2015-07-27 Thread Dolph Mathews
On Mon, Jul 27, 2015 at 2:03 PM, Clint Byrum cl...@fewbar.com wrote:

 Excerpts from Dolph Mathews's message of 2015-07-27 11:48:12 -0700:
  On Mon, Jul 27, 2015 at 1:31 PM, Clint Byrum cl...@fewbar.com wrote:
 
   Excerpts from Alexander Makarov's message of 2015-07-27 10:01:34 -0700:
Greetings!
   
I'd like to discuss pro's and contra's of having Fernet encryption
 keys
stored in a database backend.
The idea itself emerged during discussion about synchronizing rotated
   keys
in HA environment.
Now Fernet keys are stored in the filesystem that has some
 availability
issues in unstable cluster.
OTOH, making SQL highly available is considered easier than that for
 a
filesystem.
   
  
   I don't think HA is the root of the problem here. The problem is
   synchronization. If I have 3 keystone servers (n+1), and I rotate keys
 on
   them, I must very carefully restart them all at the exact right time to
   make sure one of them doesn't issue a token which will not be validated
   on another. This is quite a real possibility because the validation
   will not come from the user, but from the service, so it's not like we
   can use simple persistence rules. One would need a layer 7 capable load
   balancer that can find the token ID and make sure it goes back to the
   server that issued it.
  
 
  This is not true (or if it is, I'd love see a bug report).
 keystone-manage
  fernet_rotate uses a three phase rotation strategy (staged - primary -
  secondary) that allows you to distribute a staged key (used only for
 token
  validation) throughout your cluster before it becomes a primary key (used
  for token creation and validation) anywhere.
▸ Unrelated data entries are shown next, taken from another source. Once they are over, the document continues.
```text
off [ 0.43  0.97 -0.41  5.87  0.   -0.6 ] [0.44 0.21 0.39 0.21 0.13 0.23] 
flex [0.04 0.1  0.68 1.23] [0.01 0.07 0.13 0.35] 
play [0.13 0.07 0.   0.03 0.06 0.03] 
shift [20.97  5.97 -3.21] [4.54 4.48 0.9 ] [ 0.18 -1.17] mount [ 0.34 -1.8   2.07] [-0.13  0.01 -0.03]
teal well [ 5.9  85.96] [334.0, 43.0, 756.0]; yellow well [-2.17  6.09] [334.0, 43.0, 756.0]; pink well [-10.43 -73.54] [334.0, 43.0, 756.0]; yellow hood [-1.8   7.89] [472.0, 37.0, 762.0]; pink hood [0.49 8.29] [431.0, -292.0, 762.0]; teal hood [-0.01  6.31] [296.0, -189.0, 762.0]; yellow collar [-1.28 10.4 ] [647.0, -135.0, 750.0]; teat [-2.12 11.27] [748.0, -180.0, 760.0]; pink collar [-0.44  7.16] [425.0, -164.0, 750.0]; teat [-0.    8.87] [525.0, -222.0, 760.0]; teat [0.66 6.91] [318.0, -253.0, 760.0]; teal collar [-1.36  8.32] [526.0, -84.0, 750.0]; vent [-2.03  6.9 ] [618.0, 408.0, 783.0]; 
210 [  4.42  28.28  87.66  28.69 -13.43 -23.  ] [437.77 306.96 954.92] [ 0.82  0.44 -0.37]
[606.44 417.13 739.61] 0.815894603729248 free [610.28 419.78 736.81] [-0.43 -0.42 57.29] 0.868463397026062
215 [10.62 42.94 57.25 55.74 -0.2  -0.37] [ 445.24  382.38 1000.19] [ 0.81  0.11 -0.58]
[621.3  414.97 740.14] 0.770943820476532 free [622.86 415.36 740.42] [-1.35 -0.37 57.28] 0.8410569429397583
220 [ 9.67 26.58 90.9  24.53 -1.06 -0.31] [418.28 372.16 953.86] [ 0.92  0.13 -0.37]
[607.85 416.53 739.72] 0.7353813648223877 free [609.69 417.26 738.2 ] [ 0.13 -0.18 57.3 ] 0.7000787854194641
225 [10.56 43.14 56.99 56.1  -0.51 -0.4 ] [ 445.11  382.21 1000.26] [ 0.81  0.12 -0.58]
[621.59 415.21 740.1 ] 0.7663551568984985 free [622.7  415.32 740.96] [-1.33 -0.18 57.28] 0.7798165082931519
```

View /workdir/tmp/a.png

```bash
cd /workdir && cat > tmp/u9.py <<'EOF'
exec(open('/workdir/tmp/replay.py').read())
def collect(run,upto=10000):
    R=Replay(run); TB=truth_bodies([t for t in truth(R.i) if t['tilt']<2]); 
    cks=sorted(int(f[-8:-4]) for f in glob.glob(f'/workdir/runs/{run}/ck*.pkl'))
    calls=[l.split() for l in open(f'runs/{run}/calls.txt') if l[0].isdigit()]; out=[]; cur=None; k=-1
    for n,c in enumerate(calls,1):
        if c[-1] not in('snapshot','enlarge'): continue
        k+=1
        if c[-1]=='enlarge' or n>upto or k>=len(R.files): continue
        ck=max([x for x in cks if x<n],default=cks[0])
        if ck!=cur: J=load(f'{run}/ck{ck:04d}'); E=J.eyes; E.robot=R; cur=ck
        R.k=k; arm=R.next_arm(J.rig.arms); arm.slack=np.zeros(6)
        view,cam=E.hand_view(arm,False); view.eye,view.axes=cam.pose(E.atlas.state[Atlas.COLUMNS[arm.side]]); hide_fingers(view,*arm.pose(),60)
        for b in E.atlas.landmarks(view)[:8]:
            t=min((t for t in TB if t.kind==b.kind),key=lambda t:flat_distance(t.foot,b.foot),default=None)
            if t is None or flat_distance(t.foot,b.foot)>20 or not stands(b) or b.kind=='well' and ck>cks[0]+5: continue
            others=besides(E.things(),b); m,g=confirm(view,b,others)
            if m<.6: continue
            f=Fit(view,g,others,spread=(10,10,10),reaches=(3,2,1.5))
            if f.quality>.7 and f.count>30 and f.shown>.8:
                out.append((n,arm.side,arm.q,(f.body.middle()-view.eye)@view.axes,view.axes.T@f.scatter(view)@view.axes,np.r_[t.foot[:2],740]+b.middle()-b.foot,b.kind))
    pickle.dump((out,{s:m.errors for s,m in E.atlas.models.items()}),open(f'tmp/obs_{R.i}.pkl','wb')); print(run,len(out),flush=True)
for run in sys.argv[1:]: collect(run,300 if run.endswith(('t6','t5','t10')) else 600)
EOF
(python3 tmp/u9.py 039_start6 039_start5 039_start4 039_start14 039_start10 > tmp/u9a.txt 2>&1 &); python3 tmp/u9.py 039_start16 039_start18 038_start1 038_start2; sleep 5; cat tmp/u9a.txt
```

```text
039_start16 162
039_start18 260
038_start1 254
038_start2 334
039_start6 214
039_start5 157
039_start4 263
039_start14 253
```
Secondary keys are only used
  for token validation.
 
  All you have to do is atomically replace the fernet key directory with a
  new key set.
 
  You also don't have to restart keystone for it to pickup new keys dropped
  onto the filesystem beneath it.
 

 That's great news! Is this documented anywhere? I dug through the
 operators guides, security guide, install guide, etc. Nothing described
 this dance, which is impressive and should be written down!


(BTW, your original assumption would normally have been an accurate one!)

I don't believe it's documented in any of those places, yet. The best
explanation of the three phases in tree I'm aware of is probably this
(which isn't particularly accessible..):


https://github.com/openstack/keystone/blob/6a6fcc2/keystone/cmd/cli.py#L208-L223

Lance Bragstad and I also gave a small presentation at the Vancouver summit
on the behavior and he mentions the same on one of his blog posts:

  https://www.youtube.com/watch?v=duRBlm9RtCwfeature=youtu.be
  http://lbragstad.com/?p=133


 I even tried to discern how it worked from the code but it actually
 looks like it does not work the way you describe on casual investigation.


I don't blame you! I'll work to improve the user-facing docs on the topic.